Diana Iscaye

Personal information
- Born: 18 May 1998 (age 28) Guadeloupe

Sport
- Sport: Athletics
- Event: Sprint

Achievements and titles
- Personal best(s): 400m: 52.21 (Angers, 2024)

= Diana Iscaye =

French sprinter (born 1998)

Diana Iscaye (born 18 April 1998) is a French sprinter from Guadeloupe. She has competed for France internationally in 4 x 400 metres relay races.

==Career==
Originally from Guadeloupe, she won cross-country races whilst at school and her parents decided to enroll her in a running club. She arrived on mainland France in 2018 to pursue a career in athletics. From 2018, she be fab training in Fontainebleau as a member of Pays de Fontainebleau Athlé sud 77 club. She was selected for the French relay pool for the 2019 World Athletics Championships in Doha. That year, at the 2019 French Athletics Championship, she lowered her personal best by over two seconds. In 2020, she finished third at the French Athletics Championships over 400 metres and was included in the French team for the 2020 Olympic Games.

She was included in the French relay pool for the 2022 World Athletics Championships in Eugene, Oregon. She ran for France at the 2022 European Athletics Championships in Munich in the Women's 4 × 400 metres relay alongside Sokhna Lacoste, Marjorie Veyssiere, Amandine Brossier, where they placed fifth in their heat.

She ran alongside Estelle Raffai, Veyssiere, and Sounkamba Sylla at the 2024 World Athletics Relays in Nassau, Bahamas in the women’s 4 x 400 metres relay.

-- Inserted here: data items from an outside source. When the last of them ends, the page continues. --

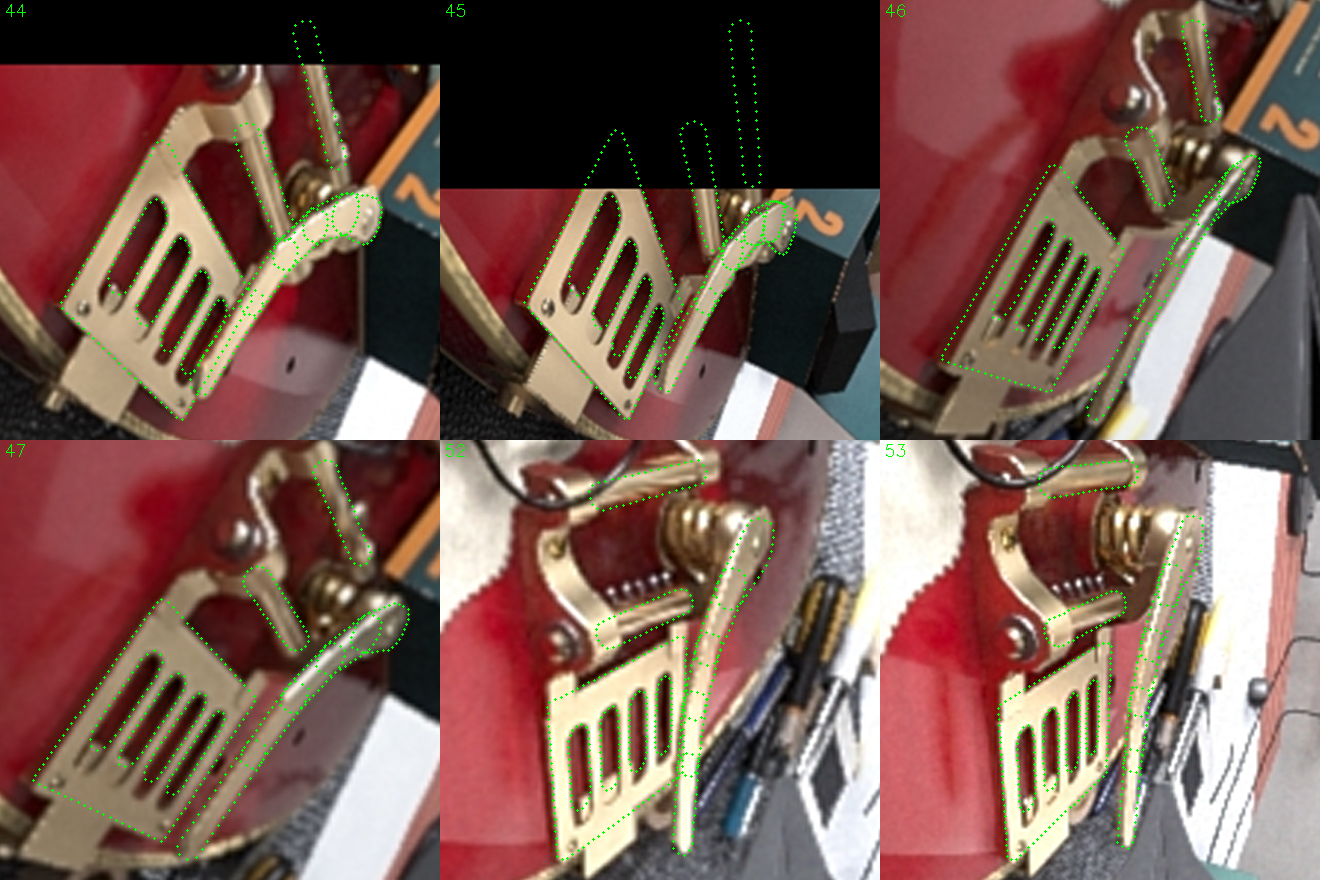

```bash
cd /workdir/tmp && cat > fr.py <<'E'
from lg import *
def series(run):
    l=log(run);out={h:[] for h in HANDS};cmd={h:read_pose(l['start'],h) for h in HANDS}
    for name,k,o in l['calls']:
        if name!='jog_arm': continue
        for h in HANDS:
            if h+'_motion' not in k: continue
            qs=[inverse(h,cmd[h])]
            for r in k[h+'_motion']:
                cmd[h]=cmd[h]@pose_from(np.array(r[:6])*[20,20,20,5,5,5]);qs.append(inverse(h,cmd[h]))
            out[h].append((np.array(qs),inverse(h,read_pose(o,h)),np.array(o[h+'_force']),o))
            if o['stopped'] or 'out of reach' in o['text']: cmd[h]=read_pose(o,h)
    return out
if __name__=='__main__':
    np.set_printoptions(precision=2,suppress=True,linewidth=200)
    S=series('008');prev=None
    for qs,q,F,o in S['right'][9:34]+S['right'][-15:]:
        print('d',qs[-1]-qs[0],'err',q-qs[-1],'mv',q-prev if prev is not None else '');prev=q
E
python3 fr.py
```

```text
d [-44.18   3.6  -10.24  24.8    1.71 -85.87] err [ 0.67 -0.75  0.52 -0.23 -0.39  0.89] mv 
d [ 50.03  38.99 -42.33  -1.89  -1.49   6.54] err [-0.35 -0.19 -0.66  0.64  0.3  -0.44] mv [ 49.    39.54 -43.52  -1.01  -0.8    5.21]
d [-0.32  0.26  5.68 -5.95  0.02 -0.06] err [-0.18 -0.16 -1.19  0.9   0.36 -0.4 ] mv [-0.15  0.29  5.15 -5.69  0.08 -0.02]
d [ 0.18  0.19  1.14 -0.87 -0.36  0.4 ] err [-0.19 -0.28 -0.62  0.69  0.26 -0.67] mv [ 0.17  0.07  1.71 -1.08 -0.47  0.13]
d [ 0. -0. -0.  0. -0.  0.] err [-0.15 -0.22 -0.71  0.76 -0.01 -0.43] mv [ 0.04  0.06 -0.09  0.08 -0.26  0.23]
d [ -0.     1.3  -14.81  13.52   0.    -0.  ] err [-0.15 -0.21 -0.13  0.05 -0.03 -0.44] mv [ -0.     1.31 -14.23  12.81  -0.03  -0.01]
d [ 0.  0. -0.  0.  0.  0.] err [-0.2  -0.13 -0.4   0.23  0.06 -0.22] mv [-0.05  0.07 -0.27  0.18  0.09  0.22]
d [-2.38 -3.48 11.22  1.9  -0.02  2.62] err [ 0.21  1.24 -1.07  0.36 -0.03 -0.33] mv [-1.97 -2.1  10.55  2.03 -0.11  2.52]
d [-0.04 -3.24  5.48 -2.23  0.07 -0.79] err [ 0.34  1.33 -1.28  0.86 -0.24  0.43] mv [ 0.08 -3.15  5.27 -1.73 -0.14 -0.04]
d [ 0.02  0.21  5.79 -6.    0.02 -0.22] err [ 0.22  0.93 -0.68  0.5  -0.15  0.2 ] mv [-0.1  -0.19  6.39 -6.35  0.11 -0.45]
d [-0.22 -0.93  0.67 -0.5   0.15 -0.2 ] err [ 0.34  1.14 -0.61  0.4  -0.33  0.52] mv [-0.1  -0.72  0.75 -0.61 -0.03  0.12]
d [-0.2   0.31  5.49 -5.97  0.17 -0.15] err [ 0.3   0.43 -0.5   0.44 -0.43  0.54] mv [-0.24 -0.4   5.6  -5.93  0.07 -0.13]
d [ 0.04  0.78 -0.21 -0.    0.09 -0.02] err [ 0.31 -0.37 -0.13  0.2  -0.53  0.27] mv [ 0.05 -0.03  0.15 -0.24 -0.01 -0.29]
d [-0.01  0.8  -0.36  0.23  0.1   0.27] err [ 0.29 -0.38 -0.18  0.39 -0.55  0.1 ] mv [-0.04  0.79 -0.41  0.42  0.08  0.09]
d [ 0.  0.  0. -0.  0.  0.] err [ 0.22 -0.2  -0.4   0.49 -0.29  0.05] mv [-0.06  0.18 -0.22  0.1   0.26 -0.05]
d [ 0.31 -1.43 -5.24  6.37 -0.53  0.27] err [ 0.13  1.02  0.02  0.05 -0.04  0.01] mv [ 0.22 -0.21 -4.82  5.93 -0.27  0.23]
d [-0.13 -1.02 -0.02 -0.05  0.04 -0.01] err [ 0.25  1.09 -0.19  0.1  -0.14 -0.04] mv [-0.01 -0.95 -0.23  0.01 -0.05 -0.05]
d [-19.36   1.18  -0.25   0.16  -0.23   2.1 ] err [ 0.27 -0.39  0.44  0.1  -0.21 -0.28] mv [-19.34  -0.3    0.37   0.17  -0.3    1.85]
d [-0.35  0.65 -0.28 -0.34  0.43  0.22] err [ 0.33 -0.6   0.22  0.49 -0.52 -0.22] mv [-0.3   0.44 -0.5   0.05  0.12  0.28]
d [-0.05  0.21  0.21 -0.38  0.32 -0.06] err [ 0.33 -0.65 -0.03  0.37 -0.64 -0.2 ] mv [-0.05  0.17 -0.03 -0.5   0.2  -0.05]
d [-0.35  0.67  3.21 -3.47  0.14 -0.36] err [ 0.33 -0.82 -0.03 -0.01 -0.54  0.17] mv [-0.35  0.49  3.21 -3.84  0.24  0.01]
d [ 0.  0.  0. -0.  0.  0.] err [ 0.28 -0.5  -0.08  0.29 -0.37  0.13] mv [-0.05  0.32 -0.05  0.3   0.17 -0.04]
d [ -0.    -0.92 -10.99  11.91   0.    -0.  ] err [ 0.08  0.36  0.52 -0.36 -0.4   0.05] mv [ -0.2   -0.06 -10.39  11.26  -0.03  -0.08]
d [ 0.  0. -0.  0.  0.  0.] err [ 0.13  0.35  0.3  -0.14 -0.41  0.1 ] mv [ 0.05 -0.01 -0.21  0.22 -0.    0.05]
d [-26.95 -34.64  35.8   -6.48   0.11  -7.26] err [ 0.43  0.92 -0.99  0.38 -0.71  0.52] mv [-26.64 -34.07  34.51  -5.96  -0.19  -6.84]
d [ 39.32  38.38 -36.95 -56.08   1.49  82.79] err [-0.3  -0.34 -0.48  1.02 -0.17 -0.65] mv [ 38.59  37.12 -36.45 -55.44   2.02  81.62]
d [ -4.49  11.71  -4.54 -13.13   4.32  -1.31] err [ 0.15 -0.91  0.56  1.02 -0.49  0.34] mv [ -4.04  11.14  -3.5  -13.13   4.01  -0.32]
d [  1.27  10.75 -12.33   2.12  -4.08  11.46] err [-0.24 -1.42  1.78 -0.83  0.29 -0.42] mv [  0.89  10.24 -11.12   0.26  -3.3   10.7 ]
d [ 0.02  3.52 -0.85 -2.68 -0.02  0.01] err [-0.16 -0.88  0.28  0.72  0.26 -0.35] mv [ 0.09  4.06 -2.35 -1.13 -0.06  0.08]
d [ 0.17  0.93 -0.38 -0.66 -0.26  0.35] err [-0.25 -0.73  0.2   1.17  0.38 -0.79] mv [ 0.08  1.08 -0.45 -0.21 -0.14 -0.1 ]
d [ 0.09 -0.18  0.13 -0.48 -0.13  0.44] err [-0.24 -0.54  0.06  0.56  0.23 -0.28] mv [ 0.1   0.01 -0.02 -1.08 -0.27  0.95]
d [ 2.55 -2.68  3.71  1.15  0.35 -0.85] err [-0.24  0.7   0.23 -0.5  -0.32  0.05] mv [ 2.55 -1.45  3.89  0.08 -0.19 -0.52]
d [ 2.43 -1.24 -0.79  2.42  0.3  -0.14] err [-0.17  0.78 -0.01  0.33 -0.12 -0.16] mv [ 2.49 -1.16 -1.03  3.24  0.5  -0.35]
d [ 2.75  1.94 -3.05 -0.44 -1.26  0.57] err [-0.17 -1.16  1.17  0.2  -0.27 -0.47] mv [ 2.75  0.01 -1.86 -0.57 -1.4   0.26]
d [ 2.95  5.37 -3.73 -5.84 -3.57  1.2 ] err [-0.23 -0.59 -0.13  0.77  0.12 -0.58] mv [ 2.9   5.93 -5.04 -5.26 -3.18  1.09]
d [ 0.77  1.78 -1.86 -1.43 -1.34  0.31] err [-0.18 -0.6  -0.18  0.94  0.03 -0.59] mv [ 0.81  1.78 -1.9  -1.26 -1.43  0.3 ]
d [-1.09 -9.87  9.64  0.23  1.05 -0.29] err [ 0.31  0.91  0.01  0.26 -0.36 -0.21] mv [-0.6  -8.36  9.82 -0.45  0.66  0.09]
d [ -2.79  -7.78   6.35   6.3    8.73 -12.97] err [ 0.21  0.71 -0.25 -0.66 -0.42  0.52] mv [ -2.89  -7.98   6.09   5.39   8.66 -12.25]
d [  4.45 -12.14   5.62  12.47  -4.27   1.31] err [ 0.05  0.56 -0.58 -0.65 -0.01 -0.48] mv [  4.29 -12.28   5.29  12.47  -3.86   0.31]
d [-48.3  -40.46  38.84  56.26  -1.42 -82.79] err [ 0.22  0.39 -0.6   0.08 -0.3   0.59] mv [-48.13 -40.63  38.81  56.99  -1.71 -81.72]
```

On 10 April 2025, she was named in the French team for the 2025 World Athletics Relays in Guangzhou, China in May 2025. She competed in the women's 4 x 400 metres relay as the French team finished second behind the United States in their heat to secure a place at the 2025 World Championships.

==Personal life==
She has worked as a member of the French National Police.